Orbis made the effort. Holding out a hand to be shaken, he said, “Hi. I’m the Reverend Orbis McClune.”
She looked up, ignoring the hand. “I know what your damn name is. Listen. Did you understand what will happen if you push that button?”
He frowned at her. “I just said I did. It’ll destroy that star. Is that what you mean?”
“Yeah. That’s what I mean. It will neutralize its gravity, which means——can you guess?”
“Make it explode?” he hazarded.
“Damn straight it will explode,” she told him contemptuously. “Like the kind of explosion that will make everybody anywhere near it dead. Like it did Will Barendt when he blew up that moon—you didn’t believe Wan was going to let him go free, did you? Like the two of us.”
He was puzzled. “
But we’re dead already, really.”
“Idiot. That’s just our bodies. Remember, our works are going to be with us, and if this ship gets destroyed, as it will, what do you suppose is going to happen to them?” She nodded somberly. “So then we’ll be really, really dead, Mr. Reverend McClune. So no matter what he says, unless you want to be permanently dead, don’t push that button!”

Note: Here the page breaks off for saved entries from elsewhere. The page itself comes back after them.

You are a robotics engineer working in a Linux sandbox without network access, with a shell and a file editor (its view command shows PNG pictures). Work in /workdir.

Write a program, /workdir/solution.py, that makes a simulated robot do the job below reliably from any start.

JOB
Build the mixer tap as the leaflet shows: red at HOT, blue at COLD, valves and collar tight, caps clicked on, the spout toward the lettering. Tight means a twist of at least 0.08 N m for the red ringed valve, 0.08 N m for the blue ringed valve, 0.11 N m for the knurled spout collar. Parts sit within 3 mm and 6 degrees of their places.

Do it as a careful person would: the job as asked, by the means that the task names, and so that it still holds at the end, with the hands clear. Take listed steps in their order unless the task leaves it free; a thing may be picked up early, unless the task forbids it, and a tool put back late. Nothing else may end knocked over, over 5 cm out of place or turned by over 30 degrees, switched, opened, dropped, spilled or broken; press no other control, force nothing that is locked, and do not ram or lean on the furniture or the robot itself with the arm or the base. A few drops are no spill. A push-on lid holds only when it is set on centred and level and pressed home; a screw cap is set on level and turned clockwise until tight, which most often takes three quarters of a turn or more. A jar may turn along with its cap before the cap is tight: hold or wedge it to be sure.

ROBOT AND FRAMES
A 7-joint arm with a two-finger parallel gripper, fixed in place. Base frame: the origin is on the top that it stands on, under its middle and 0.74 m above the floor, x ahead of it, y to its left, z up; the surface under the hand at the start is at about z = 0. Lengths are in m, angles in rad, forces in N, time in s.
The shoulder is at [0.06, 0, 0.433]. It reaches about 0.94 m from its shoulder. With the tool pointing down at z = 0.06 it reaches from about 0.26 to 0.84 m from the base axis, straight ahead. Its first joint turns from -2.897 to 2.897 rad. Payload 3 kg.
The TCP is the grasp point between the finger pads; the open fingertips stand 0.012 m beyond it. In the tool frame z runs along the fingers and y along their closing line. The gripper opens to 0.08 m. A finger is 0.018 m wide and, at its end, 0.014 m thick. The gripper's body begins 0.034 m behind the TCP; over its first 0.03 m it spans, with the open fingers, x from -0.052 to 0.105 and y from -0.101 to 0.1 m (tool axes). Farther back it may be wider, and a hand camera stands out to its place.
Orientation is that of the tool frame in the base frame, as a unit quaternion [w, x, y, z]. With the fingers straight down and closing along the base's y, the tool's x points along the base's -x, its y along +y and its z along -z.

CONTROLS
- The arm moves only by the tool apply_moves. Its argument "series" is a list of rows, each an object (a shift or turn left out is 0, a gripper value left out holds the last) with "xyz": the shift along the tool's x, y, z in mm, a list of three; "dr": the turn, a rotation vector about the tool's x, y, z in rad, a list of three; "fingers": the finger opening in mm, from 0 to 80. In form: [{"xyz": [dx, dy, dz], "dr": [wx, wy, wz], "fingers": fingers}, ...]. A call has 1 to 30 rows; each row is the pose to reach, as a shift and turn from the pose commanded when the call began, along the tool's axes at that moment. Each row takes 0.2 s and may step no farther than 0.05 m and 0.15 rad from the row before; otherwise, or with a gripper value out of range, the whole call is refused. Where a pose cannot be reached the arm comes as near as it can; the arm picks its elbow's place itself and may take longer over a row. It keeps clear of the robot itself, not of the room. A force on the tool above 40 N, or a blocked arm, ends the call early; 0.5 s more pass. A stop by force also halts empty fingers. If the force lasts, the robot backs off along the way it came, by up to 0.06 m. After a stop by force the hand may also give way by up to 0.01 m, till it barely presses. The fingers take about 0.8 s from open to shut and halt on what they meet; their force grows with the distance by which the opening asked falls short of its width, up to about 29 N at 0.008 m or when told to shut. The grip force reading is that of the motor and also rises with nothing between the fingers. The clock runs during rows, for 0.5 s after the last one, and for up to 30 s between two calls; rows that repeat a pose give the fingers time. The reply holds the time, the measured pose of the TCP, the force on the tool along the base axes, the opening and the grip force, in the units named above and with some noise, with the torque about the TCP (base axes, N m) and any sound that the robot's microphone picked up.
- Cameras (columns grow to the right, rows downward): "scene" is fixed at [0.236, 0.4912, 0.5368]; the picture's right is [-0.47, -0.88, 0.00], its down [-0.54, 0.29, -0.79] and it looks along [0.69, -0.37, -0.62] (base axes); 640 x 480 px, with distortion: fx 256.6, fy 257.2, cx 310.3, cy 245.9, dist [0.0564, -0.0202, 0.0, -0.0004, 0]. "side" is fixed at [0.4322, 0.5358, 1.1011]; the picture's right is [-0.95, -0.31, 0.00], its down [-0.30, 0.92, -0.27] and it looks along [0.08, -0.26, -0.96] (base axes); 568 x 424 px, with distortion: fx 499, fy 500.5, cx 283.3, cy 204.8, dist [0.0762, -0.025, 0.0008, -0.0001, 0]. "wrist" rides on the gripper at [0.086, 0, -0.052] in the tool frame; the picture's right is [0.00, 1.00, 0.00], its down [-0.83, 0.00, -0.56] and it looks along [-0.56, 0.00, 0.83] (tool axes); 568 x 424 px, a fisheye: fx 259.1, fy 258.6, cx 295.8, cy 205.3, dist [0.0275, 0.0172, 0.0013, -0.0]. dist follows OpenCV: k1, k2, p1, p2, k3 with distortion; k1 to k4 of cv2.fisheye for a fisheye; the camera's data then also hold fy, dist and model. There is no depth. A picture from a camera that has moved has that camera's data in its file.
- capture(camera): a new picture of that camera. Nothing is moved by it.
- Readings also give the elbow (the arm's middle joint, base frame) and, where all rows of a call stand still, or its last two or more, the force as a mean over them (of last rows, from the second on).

He blinked at her. “You mean dead dead?”
“That’s exactly what I mean. Totally dead. No more alive in any form dead. Meet your Maker dead. Past this mortal coil dead.”
He gazed at her in silence for a moment. Then, “Oh,” he said. “I see.”
17
* * *
In Achiever’s Ship
I
The spaceport on Forested Planet hadn’t changed in the time—what was it? A month or two, anyway—since Estrella and Stan landed there, but that wasn’t true of the spaceship that was waiting for them. It surely had. It was metallic, all right, but neither human silver nor Heechee blue. The front part of it was a shiny raspberry red. The middle was the pale green of a honeydew melon, and the rear—well, that was hard to describe because it kept changing. And the spacecraft was shaped like nothing so much as some weird species of squid, with little finlets up near the nose and tentacle shapes squirming around on the flickering tail. And it was big.
Achiever was waiting for them on the landing deck, almost hopping with pleasure. “Welcome!” he cried. “To each of you I say, jointly and severally, welcome! As you see, I fortunately have excellent ship now at my disposal. Very new! Very speedy! Also very agile because, as you see, is interstellar spacecraft but is quite capable of transportation within planetary atmosphere as well. Now come, please, come aboard.” He led the way, walking dexterously backward the better to carry on a conversation with them. “Is this not quite excellent?” he asked with pride. “Of course it is a completely new ship entirely, this is going without saying. And—” he gave an explosive little titter—“is entirely mine. Now I ask a question of you: Have you comprehended how it is that spacecraft have become so technologically splendid? It is because Outside of Core, in recent centuries of Outside time, spacecraft of this kind have newly been invented—invented, that is to say, by inventors of my kind, not yours, of course. This particular spacecraft is provided to me for me, copilot and two of you being passengers. Reason for which,” he added, “relates to requirement that I am to spend much time in proximity with, or to, persons of your ethnicity. This requirement caused by previous errors in my apprehension, of which you know.”